I have things inside my head that are bursting to come out. This has been true for as long as I can remember. Words, images, characters, scenes, cities, cave systems, forests, circuses, libraries, labyrinths, wolves, moons, stars, planets, galaxies. Memories of things that have happened. Memories of things that have never happened. Ponderings of things that could happen. Fears, desires, regrets, mysteries, wonders. Also, cats.

They’re all bursting to come out.

Sometimes the things in my head are so jumbled and mashed up, I don’t know where and how to start letting them out. And by sometimes, I mean most of the time. It doesn’t help that the stories and songs in my head are intertwined with the dusty webs of anxiety and depression and pulled down by the gravity of adulthood. Every day is a struggle between energy, enthusiasm, imagination and fear, inertia, weight.

When I was a kid, the books, the movies, the TV shows, the comics I loved overwhelmed me with joy and awe, sparking my imagination. The only way I knew how to deal with my love for them was to steal liberally from them and use what I stole, expanding and mixing them with my own dreams, to make stories of my own.
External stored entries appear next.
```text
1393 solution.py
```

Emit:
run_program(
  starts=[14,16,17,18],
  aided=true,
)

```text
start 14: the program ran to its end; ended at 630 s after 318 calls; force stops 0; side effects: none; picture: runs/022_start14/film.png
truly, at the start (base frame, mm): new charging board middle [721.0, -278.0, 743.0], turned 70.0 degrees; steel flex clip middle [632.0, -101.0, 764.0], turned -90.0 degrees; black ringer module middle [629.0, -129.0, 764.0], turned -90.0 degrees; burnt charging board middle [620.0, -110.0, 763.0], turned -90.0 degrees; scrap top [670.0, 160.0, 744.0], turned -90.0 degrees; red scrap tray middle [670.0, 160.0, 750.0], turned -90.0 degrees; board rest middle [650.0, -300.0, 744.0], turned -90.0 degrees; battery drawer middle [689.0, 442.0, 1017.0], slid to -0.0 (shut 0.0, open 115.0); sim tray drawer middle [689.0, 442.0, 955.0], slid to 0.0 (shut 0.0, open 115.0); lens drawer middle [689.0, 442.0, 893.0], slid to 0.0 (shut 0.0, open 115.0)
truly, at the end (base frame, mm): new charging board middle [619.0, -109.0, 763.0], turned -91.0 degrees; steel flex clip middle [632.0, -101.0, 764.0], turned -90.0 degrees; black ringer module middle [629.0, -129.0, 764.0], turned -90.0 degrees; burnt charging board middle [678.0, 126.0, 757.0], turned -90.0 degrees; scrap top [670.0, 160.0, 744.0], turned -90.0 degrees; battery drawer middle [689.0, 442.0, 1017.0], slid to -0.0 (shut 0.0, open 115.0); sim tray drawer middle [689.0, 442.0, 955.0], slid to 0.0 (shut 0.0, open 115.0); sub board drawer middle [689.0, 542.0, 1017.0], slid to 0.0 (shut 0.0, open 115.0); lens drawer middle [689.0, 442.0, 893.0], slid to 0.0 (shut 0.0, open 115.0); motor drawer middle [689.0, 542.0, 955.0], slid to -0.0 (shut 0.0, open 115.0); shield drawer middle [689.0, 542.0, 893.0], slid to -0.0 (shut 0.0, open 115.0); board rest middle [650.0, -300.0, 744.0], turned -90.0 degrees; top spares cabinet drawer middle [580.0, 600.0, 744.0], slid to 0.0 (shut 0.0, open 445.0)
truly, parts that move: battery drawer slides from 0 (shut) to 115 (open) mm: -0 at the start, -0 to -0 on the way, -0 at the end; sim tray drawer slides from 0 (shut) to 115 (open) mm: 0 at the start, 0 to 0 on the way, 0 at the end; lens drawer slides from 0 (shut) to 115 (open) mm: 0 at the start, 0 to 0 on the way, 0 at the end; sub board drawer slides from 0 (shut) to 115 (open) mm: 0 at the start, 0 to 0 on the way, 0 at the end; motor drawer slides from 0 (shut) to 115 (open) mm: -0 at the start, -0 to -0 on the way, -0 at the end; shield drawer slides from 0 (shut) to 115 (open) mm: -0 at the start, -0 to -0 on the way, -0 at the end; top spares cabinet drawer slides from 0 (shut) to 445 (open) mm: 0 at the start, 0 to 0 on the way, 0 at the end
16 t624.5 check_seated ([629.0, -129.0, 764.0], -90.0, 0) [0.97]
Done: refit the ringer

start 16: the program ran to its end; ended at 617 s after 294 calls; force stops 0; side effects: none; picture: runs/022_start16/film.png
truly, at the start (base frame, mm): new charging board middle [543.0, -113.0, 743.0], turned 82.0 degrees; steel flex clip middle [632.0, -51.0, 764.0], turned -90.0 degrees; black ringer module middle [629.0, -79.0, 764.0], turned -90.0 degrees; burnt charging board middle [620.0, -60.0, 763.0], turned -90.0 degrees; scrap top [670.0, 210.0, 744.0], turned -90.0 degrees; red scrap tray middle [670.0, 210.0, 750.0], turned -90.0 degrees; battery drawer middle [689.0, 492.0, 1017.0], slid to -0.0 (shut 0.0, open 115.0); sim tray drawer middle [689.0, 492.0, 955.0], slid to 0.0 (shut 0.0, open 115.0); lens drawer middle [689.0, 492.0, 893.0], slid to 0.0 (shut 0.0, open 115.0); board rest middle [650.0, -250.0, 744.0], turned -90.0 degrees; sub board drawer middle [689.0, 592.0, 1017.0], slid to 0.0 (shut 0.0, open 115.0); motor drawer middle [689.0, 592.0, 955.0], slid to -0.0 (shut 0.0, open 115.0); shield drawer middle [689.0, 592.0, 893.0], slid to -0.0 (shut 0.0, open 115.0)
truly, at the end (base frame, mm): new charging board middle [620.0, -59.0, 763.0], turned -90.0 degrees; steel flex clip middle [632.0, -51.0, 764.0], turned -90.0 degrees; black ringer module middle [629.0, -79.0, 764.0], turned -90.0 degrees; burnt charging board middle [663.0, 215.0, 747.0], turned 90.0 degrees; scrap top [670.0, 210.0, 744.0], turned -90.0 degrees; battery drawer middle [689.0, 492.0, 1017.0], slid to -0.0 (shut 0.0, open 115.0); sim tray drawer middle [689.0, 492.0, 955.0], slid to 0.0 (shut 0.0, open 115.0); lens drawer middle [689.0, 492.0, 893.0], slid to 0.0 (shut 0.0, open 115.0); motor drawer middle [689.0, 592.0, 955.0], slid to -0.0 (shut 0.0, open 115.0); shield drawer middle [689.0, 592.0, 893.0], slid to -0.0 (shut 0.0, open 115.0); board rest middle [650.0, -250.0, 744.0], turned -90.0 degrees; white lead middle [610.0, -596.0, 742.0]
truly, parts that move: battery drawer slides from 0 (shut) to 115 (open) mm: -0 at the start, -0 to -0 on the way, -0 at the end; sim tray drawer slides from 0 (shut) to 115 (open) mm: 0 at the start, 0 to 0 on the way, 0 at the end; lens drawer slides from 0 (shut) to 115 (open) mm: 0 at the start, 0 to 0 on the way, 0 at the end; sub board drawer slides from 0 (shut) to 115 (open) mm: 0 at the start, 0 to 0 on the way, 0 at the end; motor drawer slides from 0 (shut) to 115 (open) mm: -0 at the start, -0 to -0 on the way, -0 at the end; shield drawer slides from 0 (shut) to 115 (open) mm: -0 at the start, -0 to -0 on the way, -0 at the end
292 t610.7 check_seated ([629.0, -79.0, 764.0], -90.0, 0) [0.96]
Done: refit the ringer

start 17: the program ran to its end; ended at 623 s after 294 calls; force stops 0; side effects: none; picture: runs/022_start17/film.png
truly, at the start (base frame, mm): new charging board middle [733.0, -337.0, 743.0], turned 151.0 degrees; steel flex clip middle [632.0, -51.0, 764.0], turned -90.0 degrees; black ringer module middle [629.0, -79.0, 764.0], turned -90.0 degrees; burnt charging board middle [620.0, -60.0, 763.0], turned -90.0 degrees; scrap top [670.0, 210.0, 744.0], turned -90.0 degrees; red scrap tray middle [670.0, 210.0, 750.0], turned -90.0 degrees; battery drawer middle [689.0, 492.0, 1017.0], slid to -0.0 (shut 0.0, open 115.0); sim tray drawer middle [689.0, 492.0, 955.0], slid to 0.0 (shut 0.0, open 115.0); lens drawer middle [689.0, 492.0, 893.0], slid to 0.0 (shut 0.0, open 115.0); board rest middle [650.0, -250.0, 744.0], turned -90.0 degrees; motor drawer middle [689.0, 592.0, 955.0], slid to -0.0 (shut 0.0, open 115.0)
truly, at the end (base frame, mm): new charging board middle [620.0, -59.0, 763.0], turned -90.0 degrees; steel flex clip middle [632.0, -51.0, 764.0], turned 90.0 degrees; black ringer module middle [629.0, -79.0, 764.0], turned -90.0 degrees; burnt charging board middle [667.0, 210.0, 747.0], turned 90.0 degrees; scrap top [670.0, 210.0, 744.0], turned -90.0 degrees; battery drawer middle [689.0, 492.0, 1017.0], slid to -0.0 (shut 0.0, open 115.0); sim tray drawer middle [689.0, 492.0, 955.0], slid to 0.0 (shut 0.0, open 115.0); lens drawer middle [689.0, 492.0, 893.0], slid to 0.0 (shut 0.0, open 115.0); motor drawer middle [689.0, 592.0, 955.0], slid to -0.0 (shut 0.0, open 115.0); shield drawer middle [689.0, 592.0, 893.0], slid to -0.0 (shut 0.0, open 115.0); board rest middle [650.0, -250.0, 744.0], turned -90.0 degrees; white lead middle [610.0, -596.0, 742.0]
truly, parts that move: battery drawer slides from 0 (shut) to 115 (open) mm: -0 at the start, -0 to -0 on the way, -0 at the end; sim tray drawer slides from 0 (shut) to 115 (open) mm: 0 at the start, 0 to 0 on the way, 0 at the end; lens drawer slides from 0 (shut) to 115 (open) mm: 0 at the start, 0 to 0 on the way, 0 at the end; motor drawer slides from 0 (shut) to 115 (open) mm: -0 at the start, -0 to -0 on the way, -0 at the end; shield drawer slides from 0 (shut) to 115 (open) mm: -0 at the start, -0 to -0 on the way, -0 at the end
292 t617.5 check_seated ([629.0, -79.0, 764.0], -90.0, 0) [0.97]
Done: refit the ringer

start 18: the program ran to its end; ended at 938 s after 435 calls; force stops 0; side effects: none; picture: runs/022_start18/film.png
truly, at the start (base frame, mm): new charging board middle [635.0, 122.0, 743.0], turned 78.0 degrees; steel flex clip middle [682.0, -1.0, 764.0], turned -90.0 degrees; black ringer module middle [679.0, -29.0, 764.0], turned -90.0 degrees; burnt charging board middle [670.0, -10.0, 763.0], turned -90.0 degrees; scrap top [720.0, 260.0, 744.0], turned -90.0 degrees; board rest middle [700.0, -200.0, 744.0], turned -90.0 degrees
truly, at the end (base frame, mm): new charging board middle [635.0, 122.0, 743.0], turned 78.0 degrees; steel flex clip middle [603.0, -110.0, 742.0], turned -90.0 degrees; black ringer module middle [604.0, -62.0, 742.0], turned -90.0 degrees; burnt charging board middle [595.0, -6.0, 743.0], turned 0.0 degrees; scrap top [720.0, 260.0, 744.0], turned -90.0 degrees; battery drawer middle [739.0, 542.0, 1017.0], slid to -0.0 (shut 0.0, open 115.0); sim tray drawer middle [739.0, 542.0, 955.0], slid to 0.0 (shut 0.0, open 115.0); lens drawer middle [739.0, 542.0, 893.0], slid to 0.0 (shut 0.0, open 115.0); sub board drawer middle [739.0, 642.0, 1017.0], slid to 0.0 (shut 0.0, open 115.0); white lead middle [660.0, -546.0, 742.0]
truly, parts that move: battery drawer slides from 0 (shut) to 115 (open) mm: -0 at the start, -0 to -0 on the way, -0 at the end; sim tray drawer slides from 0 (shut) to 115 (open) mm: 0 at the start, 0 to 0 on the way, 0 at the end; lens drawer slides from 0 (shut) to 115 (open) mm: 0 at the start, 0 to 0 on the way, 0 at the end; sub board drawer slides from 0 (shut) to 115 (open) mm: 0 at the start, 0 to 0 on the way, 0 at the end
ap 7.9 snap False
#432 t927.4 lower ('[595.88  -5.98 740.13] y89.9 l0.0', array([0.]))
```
What I created was a tribute, an expression of adoration for the things I loved. I wanted to share these with other people, share my enthusiasm and love.

It was all so easy when I was younger. I wasn’t self-conscious about my writing. I didn’t worry about my writing being “original” or “sophisticated.” Writing wasn’t something I felt like I had to do, it was just what I did. Creating stories was a natural extension of consuming stories. It’s something that’s generally, tragically abandoned by our schools and authority figures as we get older. By the time I got to high school, there were teachers who actively discouraged me from creating. It was a “waste of time” or it “didn’t fit with the lesson.” I laughed at their scolding and disdain. I knew they were full of shit. But as you get older, school and jobs devour your time with work. Creative play is something you have to make time for instead of something you naturally do all the time.

But that kid I was still lives inside of me and he demands I play. He gets so excited about books, comics, movies, TV shows, plays, music, poetry, games. He races around with an intense smile on his face, his hands full of words, images, characters, scenes, castles, skyscrapers, candles, masks, skulls, trains, clocks, oubliettes, thunder and rain and mist. He grabs for pencils and pens and paper, he throws himself at the computer keyboard, and he begs me to write. He wants me to create stories and poems. He doesn’t care if they’re original. He doesn’t care if they’re sophisticated or clever. He just wants to express his love, share it with people, and hope they see something they love in it. He’s armed to the teeth with dreams, he’s kicking his feet out at the kneecaps of time and work and anxiety and depression and gravity, and he’s bursting to get out.

And this, this is why I write.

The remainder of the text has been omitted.